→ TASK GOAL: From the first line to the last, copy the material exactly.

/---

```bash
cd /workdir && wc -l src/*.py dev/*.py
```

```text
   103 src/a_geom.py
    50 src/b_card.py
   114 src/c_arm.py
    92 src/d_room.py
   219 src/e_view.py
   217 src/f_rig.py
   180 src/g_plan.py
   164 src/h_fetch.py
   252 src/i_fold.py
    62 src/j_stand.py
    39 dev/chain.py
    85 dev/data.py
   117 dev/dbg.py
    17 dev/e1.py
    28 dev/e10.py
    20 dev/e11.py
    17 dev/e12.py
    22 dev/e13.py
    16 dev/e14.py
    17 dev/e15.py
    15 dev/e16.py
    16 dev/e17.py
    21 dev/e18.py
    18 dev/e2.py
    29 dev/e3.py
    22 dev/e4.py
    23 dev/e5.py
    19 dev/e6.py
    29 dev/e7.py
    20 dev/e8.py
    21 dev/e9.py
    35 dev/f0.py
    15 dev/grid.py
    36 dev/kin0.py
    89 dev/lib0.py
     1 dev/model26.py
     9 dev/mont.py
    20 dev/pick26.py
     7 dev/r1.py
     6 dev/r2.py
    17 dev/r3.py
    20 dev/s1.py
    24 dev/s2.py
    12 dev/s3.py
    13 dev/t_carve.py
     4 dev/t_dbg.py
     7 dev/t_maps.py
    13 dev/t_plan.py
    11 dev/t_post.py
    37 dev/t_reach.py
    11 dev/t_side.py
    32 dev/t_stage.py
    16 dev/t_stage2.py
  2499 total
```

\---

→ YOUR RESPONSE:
```bash
cd /workdir && wc -l src/*.py dev/*.py
```

```text
   103 src/a_geom.py
    50 src/b_card.py
   114 src/c_arm.py
    92 src/d_room.py
   219 src/e_view.py
   217 src/f_rig.py
   180 src/g_plan.py
   164 src/h_fetch.py
   252 src/i_fold.py
    62 src/j_stand.py
    39 dev/chain.py
    85 dev/data.py
   117 dev/dbg.py
    17 dev/e1.py
    28 dev/e10.py
    20 dev/e11.py
    17 dev/e12.py
    22 dev/e13.py
    16 dev/e14.py
    17 dev/e15.py
    15 dev/e16.py
    16 dev/e17.py
    21 dev/e18.py
    18 dev/e2.py
    29 dev/e3.py
    22 dev/e4.py
    23 dev/e5.py
    19 dev/e6.py
    29 dev/e7.py
    20 dev/e8.py
    21 dev/e9.py
    35 dev/f0.py
    15 dev/grid.py
    36 dev/kin0.py
    89 dev/lib0.py
     1 dev/model26.py
     9 dev/mont.py
    20 dev/pick26.py
     7 dev/r1.py
     6 dev/r2.py
    17 dev/r3.py
    20 dev/s1.py
    24 dev/s2.py
    12 dev/s3.py
    13 dev/t_carve.py
     4 dev/t_dbg.py
     7 dev/t_maps.py
    13 dev/t_plan.py
    11 dev/t_post.py
    37 dev/t_reach.py
    11 dev/t_side.py
    32 dev/t_stage.py
    16 dev/t_stage2.py
  2499 total
```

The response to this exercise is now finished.